Fruit trees, including temperate plants such as apples, pears and cherries, and tropical trees, such as mangoes and citrus, are angiosperms that rely on flowers to reproduce. The life cycle of these trees starts with a seed.
Seeds vary greatly in fruit trees, from the tiny apple seed to the large mango seed. The seed holds genetic material that, when conditions are good, begins to grow into a new tree.
The fruit tree seed sprouts, using stored starches to grow, and then sends out roots that collect water and nutrients. Stems and leaves also grow, providing sugars for the tree through photosynthesis.
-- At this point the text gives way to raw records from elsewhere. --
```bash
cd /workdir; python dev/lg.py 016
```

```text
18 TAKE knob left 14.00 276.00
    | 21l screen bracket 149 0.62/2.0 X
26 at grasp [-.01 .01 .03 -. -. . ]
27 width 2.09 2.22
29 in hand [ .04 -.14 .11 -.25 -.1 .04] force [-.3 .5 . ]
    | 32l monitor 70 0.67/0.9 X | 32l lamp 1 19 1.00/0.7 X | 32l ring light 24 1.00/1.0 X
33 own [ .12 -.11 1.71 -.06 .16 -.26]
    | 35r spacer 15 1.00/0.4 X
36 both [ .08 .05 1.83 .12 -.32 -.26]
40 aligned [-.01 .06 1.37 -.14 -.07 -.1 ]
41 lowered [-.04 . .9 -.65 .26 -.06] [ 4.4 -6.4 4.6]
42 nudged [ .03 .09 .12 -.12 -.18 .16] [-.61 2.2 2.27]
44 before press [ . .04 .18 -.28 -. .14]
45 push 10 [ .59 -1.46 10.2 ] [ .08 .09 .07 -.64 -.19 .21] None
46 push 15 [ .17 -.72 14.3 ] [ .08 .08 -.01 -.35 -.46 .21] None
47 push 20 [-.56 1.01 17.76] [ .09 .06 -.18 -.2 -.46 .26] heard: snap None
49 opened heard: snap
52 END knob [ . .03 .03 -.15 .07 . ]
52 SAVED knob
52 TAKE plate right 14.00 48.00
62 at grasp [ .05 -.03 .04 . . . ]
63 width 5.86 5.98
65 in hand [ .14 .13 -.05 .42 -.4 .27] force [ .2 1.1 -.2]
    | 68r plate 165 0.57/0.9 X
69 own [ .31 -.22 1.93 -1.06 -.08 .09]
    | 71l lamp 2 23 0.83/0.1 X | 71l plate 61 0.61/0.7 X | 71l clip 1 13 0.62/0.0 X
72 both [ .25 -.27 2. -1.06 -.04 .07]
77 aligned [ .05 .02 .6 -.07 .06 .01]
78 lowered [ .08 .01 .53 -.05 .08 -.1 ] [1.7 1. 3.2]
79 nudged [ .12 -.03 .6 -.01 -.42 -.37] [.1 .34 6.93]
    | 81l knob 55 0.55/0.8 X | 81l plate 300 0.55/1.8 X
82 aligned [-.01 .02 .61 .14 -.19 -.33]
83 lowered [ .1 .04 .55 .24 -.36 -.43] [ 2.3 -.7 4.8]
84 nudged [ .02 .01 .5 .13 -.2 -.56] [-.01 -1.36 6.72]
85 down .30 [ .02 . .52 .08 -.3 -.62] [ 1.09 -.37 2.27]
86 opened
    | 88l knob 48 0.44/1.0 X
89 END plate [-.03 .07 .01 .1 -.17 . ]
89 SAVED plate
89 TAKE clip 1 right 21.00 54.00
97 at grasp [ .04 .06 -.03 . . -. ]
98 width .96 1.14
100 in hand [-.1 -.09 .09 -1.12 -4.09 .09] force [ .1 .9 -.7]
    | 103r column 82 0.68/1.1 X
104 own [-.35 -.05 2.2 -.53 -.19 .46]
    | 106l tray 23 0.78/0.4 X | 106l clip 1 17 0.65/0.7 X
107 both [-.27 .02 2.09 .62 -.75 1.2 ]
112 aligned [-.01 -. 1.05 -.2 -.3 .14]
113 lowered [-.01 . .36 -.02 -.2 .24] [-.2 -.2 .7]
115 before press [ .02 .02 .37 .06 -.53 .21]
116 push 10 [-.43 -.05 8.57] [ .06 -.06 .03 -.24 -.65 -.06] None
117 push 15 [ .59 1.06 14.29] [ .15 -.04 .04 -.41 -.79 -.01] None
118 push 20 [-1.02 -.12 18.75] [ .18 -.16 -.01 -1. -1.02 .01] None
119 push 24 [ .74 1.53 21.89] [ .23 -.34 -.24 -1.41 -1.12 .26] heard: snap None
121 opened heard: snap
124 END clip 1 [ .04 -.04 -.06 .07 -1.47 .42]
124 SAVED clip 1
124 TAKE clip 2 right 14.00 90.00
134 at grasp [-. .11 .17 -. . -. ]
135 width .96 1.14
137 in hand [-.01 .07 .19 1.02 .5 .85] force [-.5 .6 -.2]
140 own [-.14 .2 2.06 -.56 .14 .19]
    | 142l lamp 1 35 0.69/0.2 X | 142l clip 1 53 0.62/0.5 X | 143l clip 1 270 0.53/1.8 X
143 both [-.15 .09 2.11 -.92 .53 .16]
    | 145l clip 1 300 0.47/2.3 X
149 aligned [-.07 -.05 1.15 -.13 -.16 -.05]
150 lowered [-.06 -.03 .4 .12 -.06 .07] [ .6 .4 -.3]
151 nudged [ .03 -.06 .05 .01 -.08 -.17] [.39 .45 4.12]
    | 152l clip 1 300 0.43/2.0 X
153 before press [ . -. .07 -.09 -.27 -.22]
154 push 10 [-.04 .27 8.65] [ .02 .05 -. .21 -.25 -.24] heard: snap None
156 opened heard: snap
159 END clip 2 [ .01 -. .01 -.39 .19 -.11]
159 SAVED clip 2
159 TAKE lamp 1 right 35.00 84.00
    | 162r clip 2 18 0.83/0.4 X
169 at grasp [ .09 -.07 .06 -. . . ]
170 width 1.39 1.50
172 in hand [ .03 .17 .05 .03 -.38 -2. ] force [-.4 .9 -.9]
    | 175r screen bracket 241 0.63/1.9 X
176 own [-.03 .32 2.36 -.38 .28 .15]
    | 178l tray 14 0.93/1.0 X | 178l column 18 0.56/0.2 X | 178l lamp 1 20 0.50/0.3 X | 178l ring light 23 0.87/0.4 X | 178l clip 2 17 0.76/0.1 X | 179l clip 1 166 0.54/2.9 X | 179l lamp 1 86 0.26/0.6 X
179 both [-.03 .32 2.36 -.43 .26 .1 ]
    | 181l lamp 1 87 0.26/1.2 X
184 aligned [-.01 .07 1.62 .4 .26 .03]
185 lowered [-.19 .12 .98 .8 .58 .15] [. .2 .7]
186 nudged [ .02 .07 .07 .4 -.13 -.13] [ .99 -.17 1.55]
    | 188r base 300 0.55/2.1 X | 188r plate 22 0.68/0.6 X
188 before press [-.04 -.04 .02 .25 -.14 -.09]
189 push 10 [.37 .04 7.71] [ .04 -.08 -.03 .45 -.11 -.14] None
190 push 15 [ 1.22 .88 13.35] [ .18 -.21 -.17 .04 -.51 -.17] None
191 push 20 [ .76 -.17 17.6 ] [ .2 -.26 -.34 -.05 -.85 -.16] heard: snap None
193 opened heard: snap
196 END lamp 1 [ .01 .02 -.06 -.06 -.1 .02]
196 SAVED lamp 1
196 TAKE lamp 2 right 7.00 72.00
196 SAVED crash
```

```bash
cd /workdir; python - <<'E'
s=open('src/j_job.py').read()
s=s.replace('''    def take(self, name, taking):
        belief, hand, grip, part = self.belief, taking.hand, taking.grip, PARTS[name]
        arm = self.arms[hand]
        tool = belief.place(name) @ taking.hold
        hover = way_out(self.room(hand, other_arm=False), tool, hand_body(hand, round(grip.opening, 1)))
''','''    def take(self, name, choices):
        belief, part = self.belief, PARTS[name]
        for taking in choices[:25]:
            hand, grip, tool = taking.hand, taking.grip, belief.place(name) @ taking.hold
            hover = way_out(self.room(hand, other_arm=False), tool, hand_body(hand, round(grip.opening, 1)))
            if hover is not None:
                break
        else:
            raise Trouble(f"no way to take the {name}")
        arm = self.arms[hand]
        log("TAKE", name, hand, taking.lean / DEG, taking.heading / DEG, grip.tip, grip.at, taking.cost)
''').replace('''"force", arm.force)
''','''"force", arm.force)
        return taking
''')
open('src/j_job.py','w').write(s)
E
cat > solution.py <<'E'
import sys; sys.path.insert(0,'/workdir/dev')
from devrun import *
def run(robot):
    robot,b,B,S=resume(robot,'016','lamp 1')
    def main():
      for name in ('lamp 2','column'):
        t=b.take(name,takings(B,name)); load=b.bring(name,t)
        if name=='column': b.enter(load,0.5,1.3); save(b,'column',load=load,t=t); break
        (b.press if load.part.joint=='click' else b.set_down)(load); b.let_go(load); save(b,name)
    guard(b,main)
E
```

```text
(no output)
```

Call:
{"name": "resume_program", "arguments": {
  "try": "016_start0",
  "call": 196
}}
The fruit tree matures over time and then reproduces.
Fruit trees flower to reproduce. In each flower are male anthers that make sperm-laden pollen and the female pistil, consisting of the stigma at the tip, the style and ovary at the base.
Insect pollinators move the pollen from the anthers to the stigma. Sperm cells enter the stigma, travel through the style and into the ovary to fertilise the ovules inside.
The fertilised ovules become seeds. The ovary grows into a modified seed pod, with a thick wall around the seed. This wall is full of sugars that taste sweet and are good to eat.
Once the fruit ripens, it may be eaten by humans or animals, often dropping the seeds to the ground. After contacting the soil, the seeds germinate to restart the life cycle of the fruit tree.